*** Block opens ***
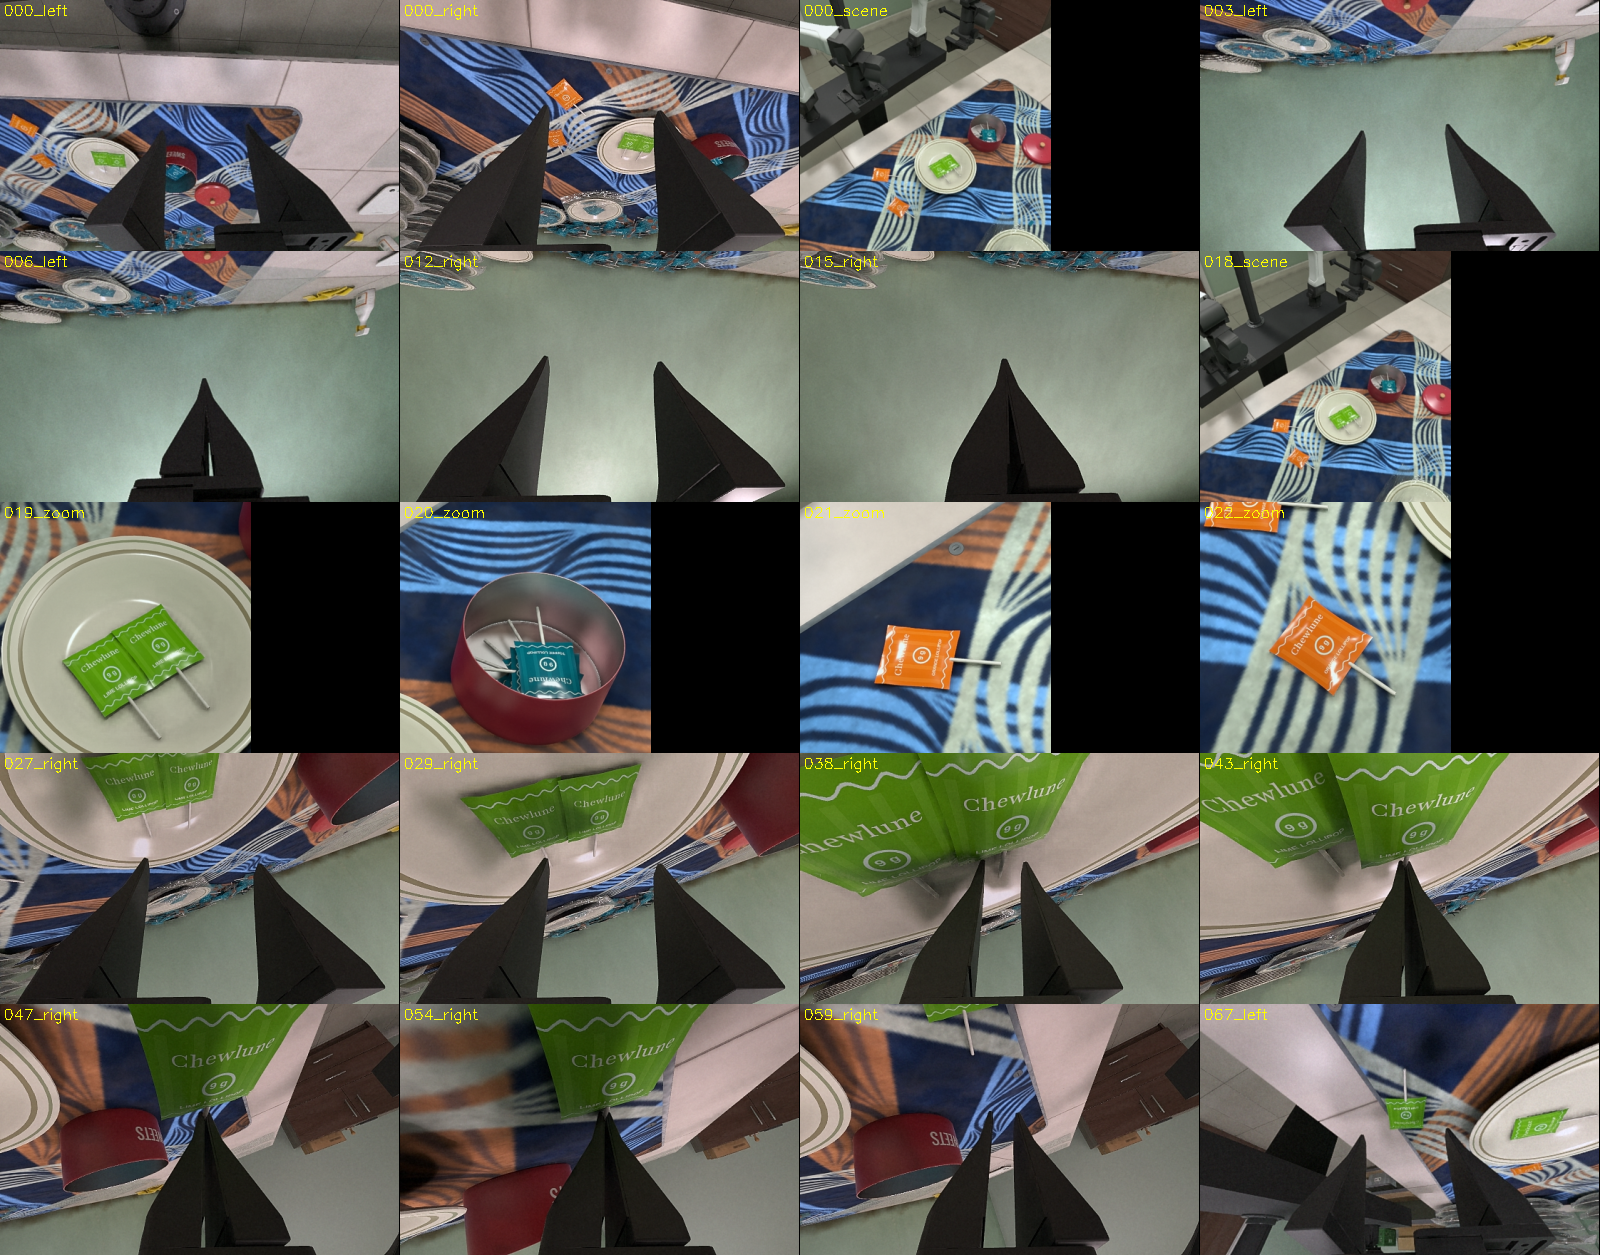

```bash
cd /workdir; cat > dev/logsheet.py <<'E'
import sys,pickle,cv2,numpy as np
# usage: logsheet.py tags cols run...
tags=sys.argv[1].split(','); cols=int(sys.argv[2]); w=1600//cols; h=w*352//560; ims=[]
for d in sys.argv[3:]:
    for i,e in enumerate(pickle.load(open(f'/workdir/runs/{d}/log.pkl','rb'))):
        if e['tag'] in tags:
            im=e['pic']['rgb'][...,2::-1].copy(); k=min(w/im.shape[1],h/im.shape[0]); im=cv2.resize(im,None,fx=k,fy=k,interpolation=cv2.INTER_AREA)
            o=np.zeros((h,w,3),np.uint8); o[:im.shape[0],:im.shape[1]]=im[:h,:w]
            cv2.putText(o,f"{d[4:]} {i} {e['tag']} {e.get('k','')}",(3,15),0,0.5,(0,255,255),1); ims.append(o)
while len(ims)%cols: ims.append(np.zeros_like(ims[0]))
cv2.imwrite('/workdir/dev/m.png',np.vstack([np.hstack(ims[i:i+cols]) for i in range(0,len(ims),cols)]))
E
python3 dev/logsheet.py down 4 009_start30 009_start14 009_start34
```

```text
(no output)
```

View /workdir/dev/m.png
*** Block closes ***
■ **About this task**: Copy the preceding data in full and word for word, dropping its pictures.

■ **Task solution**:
```bash
cd /workdir; cat > dev/logsheet.py <<'E'
import sys,pickle,cv2,numpy as np
# usage: logsheet.py tags cols run...
tags=sys.argv[1].split(','); cols=int(sys.argv[2]); w=1600//cols; h=w*352//560; ims=[]
for d in sys.argv[3:]:
    for i,e in enumerate(pickle.load(open(f'/workdir/runs/{d}/log.pkl','rb'))):
        if e['tag'] in tags:
            im=e['pic']['rgb'][...,2::-1].copy(); k=min(w/im.shape[1],h/im.shape[0]); im=cv2.resize(im,None,fx=k,fy=k,interpolation=cv2.INTER_AREA)
            o=np.zeros((h,w,3),np.uint8); o[:im.shape[0],:im.shape[1]]=im[:h,:w]
            cv2.putText(o,f"{d[4:]} {i} {e['tag']} {e.get('k','')}",(3,15),0,0.5,(0,255,255),1); ims.append(o)
while len(ims)%cols: ims.append(np.zeros_like(ims[0]))
cv2.imwrite('/workdir/dev/m.png',np.vstack([np.hstack(ims[i:i+cols]) for i in range(0,len(ims),cols)]))
E
python3 dev/logsheet.py down 4 009_start30 009_start14 009_start34
```

```text
(no output)
```

View /workdir/dev/m.png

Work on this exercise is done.